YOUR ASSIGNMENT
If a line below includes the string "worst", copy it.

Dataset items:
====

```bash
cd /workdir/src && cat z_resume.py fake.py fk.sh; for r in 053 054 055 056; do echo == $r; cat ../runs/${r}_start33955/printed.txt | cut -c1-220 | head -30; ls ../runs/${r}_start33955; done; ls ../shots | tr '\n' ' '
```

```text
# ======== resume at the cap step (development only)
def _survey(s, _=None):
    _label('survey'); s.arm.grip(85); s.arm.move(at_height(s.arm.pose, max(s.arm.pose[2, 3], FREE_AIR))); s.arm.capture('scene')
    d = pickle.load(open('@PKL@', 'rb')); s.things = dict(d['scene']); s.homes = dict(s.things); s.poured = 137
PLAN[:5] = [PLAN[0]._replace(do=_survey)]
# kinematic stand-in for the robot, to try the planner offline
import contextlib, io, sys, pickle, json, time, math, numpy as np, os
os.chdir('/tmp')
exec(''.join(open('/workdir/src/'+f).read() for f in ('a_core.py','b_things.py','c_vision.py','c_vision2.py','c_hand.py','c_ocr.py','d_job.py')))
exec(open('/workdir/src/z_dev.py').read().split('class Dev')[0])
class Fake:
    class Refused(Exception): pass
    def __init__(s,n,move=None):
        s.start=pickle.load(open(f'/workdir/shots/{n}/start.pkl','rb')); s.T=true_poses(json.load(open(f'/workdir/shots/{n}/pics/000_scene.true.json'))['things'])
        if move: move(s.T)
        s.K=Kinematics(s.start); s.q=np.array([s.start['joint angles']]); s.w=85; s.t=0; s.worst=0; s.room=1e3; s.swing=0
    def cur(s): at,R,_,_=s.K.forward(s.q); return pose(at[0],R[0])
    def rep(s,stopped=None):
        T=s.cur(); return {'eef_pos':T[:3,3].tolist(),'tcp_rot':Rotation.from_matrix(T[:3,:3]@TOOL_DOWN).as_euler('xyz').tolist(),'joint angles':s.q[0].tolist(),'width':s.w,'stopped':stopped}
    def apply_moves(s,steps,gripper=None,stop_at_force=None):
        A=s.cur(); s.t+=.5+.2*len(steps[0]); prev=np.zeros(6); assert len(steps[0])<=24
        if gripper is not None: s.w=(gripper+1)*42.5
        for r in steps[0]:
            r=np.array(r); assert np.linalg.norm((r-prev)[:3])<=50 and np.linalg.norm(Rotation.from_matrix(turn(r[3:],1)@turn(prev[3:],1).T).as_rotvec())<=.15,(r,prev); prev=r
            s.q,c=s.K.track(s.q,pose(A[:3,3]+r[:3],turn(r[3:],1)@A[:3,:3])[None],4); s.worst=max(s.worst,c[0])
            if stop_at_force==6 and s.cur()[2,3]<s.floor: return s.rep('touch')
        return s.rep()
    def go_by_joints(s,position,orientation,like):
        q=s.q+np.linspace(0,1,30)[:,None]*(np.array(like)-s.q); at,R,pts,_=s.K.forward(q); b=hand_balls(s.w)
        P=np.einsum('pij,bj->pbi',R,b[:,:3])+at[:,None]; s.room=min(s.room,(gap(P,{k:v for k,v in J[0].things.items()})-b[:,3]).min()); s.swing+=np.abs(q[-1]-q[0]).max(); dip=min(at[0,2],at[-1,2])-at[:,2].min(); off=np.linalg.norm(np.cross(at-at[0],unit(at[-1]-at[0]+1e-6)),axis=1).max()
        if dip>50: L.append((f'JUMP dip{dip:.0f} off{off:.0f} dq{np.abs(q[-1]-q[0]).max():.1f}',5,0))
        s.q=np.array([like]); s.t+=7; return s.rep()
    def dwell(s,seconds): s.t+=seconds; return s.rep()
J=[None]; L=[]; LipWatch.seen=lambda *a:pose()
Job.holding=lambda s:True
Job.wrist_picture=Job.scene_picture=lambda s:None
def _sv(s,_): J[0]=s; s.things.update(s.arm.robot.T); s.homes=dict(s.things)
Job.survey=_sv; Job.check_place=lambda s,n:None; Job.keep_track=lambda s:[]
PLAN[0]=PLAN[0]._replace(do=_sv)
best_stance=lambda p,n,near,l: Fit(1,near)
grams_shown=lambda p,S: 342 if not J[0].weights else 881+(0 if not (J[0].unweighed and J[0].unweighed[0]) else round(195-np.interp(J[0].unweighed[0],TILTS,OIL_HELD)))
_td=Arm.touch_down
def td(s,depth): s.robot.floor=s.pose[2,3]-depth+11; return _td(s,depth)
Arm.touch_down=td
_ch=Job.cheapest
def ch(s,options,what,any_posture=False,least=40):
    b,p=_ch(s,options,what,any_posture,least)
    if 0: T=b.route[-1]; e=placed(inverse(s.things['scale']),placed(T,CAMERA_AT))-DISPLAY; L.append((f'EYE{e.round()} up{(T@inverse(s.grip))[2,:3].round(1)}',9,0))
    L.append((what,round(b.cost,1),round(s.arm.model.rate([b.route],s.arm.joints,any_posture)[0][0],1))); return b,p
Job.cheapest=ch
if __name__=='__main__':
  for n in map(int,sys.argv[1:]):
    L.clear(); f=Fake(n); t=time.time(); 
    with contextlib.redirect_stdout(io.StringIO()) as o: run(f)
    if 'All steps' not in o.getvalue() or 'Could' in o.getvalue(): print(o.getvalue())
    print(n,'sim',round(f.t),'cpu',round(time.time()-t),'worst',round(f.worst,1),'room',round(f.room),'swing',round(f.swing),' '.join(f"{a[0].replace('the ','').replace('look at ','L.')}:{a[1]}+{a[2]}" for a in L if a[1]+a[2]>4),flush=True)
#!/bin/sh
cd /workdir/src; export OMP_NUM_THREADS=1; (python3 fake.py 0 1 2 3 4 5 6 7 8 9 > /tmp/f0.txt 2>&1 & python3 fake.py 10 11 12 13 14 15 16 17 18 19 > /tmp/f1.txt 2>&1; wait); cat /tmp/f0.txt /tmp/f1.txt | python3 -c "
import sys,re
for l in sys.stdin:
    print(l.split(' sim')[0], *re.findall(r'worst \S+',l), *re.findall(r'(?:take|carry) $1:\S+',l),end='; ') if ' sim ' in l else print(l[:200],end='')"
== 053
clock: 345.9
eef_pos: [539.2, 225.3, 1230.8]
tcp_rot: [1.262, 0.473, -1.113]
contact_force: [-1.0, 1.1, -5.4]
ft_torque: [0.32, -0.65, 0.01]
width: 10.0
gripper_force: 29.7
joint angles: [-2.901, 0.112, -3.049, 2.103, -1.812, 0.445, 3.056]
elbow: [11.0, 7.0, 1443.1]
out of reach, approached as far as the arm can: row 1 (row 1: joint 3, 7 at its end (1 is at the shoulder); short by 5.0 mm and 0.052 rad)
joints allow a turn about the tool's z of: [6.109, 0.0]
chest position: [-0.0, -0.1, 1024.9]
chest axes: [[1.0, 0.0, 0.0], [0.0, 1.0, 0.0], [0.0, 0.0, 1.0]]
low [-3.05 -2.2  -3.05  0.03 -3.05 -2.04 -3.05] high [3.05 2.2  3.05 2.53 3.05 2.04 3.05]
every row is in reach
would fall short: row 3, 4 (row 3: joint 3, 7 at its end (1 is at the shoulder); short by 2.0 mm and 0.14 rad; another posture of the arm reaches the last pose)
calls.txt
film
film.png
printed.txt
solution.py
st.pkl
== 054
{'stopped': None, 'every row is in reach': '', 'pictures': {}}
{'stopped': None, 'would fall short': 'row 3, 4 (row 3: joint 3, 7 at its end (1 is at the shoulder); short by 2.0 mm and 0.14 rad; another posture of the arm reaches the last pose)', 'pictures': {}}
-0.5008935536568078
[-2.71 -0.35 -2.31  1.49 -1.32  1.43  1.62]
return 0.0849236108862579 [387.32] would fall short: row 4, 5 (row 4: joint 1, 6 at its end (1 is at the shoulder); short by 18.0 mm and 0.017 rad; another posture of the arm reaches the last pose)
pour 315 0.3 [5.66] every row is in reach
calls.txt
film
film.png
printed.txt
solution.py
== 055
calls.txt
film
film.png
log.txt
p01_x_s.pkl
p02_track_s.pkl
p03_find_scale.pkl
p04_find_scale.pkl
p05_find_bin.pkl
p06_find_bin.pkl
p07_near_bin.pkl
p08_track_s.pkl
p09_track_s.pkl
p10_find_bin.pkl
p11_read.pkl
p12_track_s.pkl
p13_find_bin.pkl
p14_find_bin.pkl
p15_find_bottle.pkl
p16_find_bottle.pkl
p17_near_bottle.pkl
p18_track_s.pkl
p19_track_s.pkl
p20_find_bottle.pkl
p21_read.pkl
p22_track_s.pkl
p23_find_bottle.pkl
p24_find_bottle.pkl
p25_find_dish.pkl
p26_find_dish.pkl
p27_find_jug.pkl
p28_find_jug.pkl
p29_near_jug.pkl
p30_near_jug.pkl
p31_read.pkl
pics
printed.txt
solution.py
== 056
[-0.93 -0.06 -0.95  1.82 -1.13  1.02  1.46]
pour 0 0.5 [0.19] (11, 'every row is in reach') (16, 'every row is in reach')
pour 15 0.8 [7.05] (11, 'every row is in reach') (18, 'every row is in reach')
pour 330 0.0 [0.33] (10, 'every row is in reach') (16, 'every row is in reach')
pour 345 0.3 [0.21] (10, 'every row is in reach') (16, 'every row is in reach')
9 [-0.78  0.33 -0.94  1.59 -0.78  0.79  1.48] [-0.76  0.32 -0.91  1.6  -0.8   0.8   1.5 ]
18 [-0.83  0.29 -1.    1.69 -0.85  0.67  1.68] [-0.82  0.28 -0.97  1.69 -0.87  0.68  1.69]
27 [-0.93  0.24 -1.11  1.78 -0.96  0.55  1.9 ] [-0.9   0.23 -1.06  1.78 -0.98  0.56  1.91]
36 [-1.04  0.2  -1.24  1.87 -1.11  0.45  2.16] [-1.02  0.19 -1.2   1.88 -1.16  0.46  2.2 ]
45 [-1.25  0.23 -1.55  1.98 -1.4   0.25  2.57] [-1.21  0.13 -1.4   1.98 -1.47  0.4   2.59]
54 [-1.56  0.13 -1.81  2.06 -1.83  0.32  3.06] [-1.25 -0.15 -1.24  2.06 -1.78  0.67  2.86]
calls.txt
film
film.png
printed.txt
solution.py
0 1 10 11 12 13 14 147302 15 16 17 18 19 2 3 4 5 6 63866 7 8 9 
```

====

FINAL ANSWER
        s.K=Kinematics(s.start); s.q=np.array([s.start['joint angles']]); s.w=85; s.t=0; s.worst=0; s.room=1e3; s.swing=0
            s.q,c=s.K.track(s.q,pose(A[:3,3]+r[:3],turn(r[3:],1)@A[:3,:3])[None],4); s.worst=max(s.worst,c[0])
    print(n,'sim',round(f.t),'cpu',round(time.time()-t),'worst',round(f.worst,1),'room',round(f.room),'swing',round(f.swing),' '.join(f"{a[0].replace('the ','').replace('look at ','L.')}:{a[1]}+{a[2]}" for a in L if a[1]+a[2]>4),flush=True)
    print(l.split(' sim')[0], *re.findall(r'worst \S+',l), *re.findall(r'(?:take|carry) $1:\S+',l),end='; ') if ' sim ' in l else print(l[:200],end='')"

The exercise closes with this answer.